Should TV And Advertising Be Businesses Without Rules?

Television can be transforming -- but not for every programmer. Cable TV was always pegged to this "transformation" level, always set to be much more than just "television."

You know the HBO marketing line "It's not TV; It's HBO." That seems like a bold statement. But it should pertain to all cable TV -- at least for the money consumers pay. It doesn't.

There are exceptions: AMC was a small, nondescript movie channel, now transformed to a channel of award-winning and critically acclaimed shows, thanks in part to Charlie Collier, president of AMC Networks.

Speaking at the 4A's Transformation LA event, Collier said, "I'm not a transformation guru." Still, later on, he said of his network: "The business and the brand are transforming together."

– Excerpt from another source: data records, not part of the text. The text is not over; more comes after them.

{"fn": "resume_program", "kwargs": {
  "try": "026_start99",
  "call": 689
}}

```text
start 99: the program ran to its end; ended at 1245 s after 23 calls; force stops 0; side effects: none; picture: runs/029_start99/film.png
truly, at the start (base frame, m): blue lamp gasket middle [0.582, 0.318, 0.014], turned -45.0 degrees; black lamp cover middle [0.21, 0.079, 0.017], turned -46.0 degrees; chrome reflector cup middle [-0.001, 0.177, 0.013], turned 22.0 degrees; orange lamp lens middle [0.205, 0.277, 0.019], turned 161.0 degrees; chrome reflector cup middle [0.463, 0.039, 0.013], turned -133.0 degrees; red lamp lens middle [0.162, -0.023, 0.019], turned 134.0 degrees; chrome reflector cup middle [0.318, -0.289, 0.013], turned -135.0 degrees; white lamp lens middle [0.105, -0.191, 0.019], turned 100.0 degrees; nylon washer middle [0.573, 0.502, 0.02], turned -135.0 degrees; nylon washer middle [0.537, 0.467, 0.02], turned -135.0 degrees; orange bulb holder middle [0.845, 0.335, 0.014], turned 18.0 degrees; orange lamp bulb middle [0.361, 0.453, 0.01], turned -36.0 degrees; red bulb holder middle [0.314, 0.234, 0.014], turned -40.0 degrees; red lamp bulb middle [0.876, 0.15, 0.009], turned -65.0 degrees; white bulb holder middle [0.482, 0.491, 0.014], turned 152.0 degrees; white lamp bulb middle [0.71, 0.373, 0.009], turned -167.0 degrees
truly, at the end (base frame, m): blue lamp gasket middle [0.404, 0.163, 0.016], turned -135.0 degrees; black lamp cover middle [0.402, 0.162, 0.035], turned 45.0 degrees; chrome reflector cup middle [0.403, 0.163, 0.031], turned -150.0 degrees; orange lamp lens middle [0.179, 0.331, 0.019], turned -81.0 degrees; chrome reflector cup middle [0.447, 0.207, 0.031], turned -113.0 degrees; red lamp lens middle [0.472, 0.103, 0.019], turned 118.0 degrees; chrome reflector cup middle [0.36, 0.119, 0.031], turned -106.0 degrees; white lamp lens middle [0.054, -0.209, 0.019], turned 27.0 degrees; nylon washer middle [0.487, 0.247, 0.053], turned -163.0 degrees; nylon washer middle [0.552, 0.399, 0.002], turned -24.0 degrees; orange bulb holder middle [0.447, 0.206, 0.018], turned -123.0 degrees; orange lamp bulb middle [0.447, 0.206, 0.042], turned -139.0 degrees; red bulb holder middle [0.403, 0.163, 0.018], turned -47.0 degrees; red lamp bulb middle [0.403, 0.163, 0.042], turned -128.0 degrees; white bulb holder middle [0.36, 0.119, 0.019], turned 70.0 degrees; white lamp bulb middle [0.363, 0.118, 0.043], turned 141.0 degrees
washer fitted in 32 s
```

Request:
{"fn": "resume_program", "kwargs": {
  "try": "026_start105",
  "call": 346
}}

Perhaps it's no surprise that AMC modeled itself after the you-know-what-pay-movie channel. "We used to look at HBO," said Collier. "We used to think, 'Wouldn't it be great to leverage a ‘Sopranos’ or ‘Sex in the City'?" But AMC didn't have anything like that. It had older films, like 1960s’ movie "Cool Hand Luke."  Not exactly top-of-mind programming.



What now drives AMC's programming strategy? Collier said the network looks at stuff that is "unexpected and uncompromising."  So "The Walking Dead" is nothing like "Mad Men," which is nothing like "The Killing."

"We don't want one show to look like another," he said. But he said that other cable networks, like HGTV, do just that. Collier wasn't dismissive of HGTV. Yet from a broader point of view, from cable's somewhat original revolutionary promise, is AMC truly different? Not yet.

Now AMC is starting its first big reality TV show -- about, what else, the real world of advertising, a look at what "Mad Men" might be like now.

"The Pitch" is about advertising agencies pitching against each other for business. One key message in a show trailer came from an advertising executive, seemingly echoing what viewers might want:  "This is a business without rules."

Yes. Bring on more advertising, TV shows (broadcast and cable) and digital content, without rules. Does that sound dangerous? Exactly.